Ego, vanity and narcissism can be enabling (even ennobling) gifts, he discovered, so long as they don’t rule. The idea fits nicely with a Talmudic teaching that instructs every person to carry in their pocket two contradictory messages—“For me the world was created” and “I am but dust and ashes”—as a reminder of the infinity of individual potential and the reality of mortal finitude.
Blessings exist in harmony with curses. Springsteen accepts the vanities of his artistic madness as tools for transcendance— “You need those things, because you are driven by your needs out there—the raw hunger and the raw need of exciting people and exciting yourself into some higher state.”

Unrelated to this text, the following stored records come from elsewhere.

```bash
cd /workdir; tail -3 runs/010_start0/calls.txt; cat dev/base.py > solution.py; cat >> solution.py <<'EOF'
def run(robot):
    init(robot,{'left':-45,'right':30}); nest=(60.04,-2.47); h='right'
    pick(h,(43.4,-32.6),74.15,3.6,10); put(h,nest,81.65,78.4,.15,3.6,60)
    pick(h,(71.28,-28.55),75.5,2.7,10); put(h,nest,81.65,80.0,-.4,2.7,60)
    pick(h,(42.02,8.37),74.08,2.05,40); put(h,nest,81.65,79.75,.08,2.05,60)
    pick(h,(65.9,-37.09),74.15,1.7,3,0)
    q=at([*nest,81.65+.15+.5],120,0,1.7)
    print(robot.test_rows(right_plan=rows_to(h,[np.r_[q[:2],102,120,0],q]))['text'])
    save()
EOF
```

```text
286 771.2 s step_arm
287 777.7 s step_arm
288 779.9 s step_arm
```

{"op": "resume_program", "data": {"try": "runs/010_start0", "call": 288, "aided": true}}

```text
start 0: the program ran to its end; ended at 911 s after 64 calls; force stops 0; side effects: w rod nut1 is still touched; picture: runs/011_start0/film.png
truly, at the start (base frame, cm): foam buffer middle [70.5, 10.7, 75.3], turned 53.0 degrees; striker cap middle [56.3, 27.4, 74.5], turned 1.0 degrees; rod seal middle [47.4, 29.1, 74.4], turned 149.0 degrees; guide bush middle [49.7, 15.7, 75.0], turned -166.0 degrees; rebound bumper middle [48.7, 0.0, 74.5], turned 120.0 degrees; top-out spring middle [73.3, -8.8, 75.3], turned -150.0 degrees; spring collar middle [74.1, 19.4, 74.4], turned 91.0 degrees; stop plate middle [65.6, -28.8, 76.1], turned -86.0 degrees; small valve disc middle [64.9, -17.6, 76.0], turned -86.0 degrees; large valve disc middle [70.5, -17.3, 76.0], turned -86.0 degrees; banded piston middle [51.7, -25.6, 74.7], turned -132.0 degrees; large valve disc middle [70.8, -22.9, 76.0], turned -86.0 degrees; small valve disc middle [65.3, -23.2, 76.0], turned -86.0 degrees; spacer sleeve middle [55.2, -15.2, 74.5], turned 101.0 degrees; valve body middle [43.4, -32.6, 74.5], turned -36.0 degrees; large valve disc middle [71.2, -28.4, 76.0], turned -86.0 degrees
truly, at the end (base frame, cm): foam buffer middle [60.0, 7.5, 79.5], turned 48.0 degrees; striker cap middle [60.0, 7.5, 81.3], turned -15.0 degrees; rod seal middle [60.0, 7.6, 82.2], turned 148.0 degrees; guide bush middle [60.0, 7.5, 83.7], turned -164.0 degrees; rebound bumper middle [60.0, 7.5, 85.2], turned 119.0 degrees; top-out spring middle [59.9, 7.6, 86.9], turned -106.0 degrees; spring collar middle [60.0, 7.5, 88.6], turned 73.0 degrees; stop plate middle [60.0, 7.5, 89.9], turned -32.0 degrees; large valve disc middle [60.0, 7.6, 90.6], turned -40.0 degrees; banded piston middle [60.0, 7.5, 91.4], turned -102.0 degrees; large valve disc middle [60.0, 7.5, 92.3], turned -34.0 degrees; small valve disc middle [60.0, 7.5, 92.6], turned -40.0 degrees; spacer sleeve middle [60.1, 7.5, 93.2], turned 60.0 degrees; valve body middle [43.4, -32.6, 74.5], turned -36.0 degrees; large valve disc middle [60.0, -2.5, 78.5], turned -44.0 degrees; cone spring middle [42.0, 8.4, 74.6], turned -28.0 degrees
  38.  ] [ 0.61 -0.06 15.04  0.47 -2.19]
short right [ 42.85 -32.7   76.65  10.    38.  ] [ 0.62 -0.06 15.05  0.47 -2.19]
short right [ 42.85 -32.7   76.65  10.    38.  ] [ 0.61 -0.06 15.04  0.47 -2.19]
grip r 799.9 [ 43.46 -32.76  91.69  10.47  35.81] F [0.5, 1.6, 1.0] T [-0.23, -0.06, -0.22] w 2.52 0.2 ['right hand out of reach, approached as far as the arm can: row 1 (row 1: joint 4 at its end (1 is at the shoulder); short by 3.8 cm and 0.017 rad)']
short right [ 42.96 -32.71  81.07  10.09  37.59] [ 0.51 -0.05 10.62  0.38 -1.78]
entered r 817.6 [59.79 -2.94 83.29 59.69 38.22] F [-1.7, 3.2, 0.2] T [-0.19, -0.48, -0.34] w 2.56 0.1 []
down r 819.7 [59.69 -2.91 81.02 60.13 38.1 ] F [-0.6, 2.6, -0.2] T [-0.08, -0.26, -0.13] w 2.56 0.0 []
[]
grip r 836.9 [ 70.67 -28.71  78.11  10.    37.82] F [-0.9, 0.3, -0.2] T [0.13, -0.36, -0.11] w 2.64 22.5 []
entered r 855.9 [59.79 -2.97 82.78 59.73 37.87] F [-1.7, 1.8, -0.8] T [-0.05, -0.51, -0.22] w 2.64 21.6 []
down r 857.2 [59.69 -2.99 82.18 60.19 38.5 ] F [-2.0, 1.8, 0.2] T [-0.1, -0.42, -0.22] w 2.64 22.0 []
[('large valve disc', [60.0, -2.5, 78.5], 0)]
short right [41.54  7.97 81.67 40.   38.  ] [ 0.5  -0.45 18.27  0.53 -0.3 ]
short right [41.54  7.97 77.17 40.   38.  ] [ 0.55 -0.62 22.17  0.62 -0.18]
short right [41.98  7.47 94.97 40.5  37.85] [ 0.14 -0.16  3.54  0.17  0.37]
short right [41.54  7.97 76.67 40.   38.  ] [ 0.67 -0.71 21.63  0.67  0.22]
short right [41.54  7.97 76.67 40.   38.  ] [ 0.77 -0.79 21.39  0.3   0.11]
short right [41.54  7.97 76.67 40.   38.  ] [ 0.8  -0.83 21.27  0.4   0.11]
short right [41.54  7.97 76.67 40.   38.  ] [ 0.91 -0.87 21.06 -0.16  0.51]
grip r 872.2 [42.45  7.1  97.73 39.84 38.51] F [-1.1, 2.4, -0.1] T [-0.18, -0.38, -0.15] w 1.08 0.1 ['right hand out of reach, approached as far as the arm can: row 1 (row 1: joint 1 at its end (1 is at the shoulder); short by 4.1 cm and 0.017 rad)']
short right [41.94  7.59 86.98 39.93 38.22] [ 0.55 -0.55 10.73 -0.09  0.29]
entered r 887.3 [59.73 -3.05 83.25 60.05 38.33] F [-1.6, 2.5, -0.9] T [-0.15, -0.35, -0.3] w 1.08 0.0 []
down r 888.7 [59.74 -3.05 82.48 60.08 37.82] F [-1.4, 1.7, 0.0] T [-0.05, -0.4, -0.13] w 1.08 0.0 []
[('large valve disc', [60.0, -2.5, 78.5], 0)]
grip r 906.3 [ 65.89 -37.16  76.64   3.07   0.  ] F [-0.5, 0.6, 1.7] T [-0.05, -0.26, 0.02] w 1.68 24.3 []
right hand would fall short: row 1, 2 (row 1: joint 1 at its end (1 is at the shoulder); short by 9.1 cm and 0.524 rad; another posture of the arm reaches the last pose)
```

Call it the erotics of Springsteen’s spirituality. It is a skill he cultivates: “I want an extreme experience,” he told Remnick. He wants his audience to leave a concert, “with [their] hands hurting, [their] feet hurting, [their] back hurting, [their] voice sore, and [their] sexual organs stimulated!”
The Jewish mystics described this state of being as the ability to experience eternity in a single moment. “The spiritual work of life is to be able to experience the full infinity of every moment,” writes Rabbi Mordechai Gafni.
Infinity is precisely what Springsteen tries to bring both to his personal performance and to his audience. Like the function of physical intimacy, he wants his audience to forget themselves for awhile. He even describes his role as akin to a religious leader. “You’re the shaman, a little bit, you’re leading the congregation,” he said.
But, unlike many religious leaders, he does not pretend that he is holier than his believers.
“[Y]ou are the same as everybody else in the sense that your troubles are the same, your problems are the same, you’ve got your blessings, you’ve got your sins, you’ve got the things you can do well, you’ve got the things you fuck up all the time. And so you’re a conduit. There was a series of elements in your life—some that were blessings, and some that were just chaotic curses—that set fire to you in a certain way.”
Ironically, whatever tensions he has resolved, whatever balance in self-perception he has achieved, it has not neutralized the impulse of devotees to deify him.
As neophyte bandmate Jake Clemons beamed, “Maybe he comes from the line of David, a shepherd boy who could play beautiful music, so that the crazy become less crazy and Saul the king finally chills out. Religion is a system of rules and order and expectations, and it unites people in a purpose. There really is a component of Bruce that is supernatural. Bruce is Moses! He led the people out of the land of disco!”